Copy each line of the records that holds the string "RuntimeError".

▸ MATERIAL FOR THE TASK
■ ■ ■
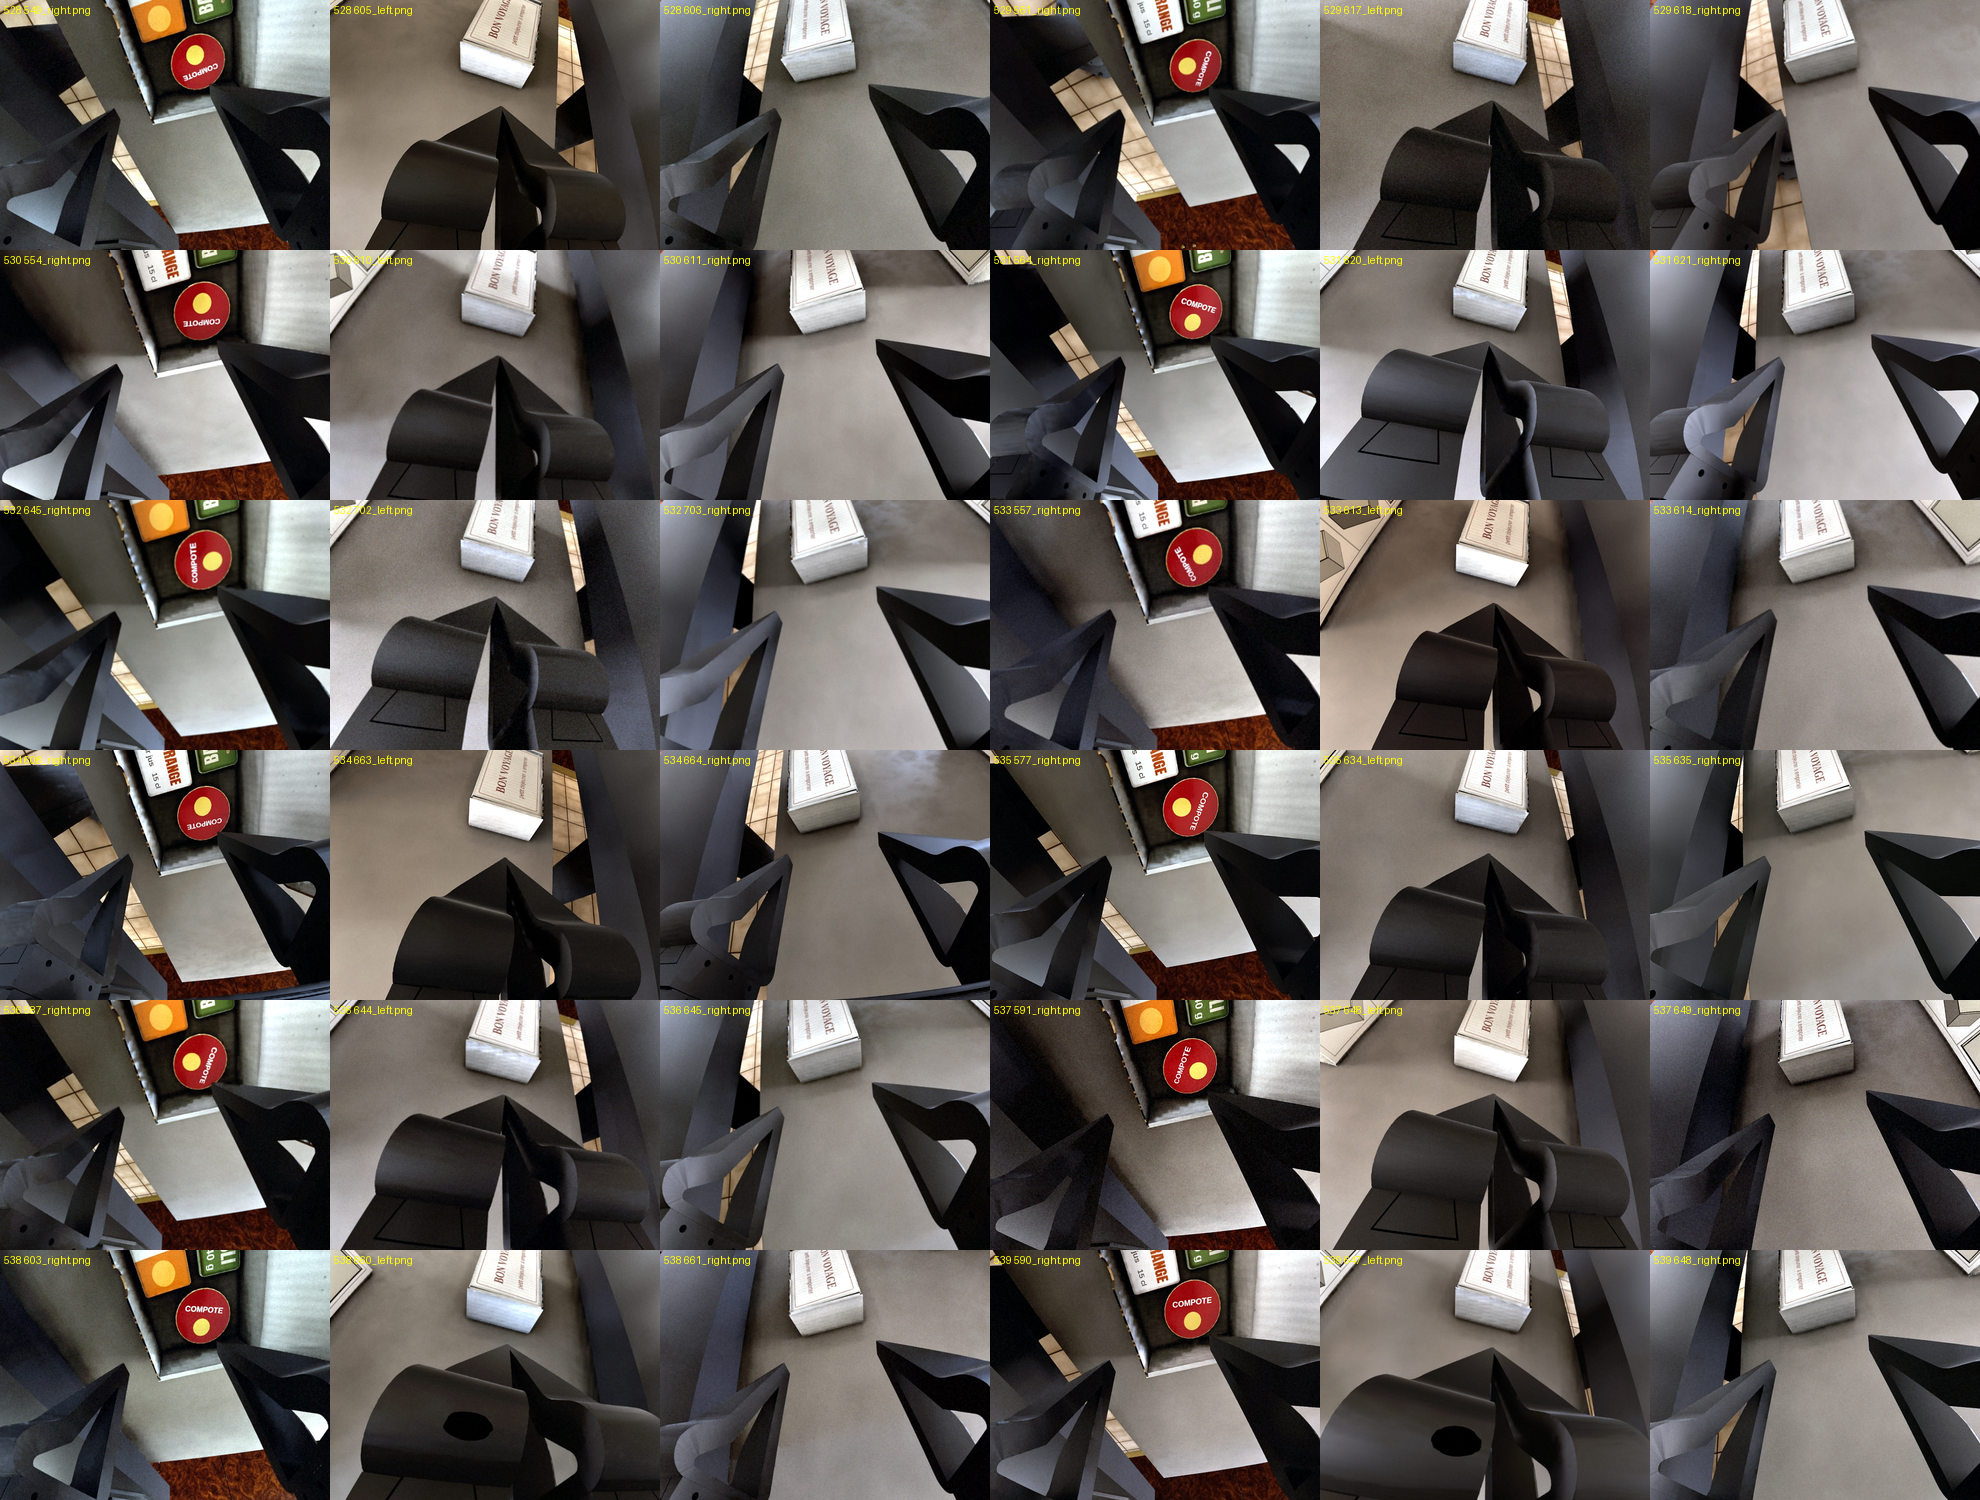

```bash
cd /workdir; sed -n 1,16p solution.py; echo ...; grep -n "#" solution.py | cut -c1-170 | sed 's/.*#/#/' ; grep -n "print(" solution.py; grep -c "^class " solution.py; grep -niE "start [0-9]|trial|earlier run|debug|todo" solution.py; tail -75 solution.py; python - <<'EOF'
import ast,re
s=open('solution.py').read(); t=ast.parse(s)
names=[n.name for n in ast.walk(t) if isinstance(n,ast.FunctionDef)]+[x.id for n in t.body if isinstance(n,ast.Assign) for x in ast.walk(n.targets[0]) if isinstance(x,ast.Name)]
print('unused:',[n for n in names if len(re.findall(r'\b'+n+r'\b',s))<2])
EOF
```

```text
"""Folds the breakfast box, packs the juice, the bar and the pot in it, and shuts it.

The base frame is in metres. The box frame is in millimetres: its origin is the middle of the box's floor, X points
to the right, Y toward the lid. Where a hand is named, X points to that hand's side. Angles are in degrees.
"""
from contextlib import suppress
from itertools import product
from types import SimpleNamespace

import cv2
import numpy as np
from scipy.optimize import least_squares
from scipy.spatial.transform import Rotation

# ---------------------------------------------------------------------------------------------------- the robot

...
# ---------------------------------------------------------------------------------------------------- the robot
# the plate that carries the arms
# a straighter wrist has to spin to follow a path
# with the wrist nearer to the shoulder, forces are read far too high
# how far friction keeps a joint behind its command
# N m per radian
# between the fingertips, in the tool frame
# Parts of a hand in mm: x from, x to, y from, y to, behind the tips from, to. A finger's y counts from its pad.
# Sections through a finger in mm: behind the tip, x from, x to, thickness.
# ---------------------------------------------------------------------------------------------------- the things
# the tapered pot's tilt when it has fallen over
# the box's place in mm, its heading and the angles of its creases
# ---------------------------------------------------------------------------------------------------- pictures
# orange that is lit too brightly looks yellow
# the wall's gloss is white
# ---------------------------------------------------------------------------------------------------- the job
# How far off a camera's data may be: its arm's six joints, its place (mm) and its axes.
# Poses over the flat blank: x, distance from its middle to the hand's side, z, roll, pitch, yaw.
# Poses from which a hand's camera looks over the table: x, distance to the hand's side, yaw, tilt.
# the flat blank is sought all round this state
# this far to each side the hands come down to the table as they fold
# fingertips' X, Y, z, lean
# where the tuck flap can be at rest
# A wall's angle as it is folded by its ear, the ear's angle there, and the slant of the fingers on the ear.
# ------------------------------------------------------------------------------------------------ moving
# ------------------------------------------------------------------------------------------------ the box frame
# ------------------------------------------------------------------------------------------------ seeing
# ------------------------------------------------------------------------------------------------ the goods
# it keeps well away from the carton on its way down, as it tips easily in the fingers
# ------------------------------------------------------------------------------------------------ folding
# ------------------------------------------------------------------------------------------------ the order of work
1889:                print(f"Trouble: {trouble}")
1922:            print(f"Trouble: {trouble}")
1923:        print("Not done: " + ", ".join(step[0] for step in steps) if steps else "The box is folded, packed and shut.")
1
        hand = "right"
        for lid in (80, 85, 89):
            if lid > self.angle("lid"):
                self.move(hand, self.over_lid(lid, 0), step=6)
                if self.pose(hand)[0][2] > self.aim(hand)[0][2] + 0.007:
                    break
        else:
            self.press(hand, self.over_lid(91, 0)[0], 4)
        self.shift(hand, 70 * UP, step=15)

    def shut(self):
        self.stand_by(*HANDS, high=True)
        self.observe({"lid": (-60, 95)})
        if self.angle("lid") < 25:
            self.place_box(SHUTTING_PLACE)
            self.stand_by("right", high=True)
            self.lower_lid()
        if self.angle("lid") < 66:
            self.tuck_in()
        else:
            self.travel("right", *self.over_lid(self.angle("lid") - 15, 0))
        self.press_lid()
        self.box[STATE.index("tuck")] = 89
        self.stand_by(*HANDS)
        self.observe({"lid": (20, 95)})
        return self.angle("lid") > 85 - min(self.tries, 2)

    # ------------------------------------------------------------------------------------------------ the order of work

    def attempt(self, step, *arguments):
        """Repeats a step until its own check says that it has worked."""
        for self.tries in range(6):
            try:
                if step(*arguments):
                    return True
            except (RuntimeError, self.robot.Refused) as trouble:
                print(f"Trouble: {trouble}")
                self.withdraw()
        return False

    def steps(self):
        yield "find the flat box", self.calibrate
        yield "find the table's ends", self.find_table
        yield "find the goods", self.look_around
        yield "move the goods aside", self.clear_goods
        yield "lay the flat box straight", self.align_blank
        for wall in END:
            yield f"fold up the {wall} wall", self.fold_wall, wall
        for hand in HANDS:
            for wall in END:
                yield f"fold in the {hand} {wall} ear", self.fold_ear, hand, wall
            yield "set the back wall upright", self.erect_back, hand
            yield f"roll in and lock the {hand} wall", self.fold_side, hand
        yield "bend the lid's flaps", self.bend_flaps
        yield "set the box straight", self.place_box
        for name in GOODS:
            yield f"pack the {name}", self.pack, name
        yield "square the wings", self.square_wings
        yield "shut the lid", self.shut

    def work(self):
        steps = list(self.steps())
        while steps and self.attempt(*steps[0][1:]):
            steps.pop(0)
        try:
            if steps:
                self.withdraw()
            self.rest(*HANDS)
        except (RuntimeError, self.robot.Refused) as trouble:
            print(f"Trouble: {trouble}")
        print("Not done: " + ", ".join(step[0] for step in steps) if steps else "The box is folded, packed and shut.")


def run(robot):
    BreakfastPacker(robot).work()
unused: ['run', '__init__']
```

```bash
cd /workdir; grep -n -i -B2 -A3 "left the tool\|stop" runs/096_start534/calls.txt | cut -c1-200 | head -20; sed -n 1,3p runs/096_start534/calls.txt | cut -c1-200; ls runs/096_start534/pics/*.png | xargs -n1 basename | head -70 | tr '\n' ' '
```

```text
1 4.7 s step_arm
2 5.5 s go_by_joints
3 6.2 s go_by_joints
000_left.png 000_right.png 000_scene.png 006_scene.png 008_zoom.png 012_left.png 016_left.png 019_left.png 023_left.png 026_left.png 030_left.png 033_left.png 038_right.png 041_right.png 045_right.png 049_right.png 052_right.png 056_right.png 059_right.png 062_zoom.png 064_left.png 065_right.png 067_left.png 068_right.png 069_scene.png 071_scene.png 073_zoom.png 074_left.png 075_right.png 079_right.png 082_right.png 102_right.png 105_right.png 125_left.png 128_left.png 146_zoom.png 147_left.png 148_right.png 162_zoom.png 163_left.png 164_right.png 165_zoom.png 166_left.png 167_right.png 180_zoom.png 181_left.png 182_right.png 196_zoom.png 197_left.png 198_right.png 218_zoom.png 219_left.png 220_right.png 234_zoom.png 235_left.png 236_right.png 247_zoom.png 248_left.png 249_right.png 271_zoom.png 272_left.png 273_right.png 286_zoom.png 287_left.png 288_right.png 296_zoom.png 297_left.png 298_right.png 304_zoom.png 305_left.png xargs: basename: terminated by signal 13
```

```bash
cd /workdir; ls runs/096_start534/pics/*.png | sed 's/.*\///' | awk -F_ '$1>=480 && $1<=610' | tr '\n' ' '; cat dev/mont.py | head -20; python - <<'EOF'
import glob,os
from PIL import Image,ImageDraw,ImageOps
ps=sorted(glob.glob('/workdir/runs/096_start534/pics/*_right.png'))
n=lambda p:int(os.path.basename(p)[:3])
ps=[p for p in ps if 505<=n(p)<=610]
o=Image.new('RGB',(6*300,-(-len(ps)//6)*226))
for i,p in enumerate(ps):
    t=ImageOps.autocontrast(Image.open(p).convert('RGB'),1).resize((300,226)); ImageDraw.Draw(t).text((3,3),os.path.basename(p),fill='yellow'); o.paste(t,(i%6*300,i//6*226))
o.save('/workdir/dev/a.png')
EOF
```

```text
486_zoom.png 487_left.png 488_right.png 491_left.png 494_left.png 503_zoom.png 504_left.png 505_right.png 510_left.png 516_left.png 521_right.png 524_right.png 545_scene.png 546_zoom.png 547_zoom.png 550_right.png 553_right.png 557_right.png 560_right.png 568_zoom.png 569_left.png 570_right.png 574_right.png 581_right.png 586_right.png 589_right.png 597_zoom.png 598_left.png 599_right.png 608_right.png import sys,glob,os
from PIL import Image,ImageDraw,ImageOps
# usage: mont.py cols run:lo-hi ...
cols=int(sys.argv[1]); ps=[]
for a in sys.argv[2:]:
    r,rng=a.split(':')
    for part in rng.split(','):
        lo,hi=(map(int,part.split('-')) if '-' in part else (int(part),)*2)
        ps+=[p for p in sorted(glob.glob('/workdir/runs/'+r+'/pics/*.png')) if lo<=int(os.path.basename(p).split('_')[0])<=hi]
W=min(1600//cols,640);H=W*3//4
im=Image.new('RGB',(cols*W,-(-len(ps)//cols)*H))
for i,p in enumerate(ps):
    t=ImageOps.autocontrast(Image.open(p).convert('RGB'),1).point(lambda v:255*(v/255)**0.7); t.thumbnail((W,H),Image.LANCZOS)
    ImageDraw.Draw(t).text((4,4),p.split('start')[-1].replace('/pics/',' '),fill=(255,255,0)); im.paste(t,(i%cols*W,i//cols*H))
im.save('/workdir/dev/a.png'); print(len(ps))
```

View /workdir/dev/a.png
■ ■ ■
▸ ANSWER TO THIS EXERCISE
            except (RuntimeError, self.robot.Refused) as trouble:
        except (RuntimeError, self.robot.Refused) as trouble:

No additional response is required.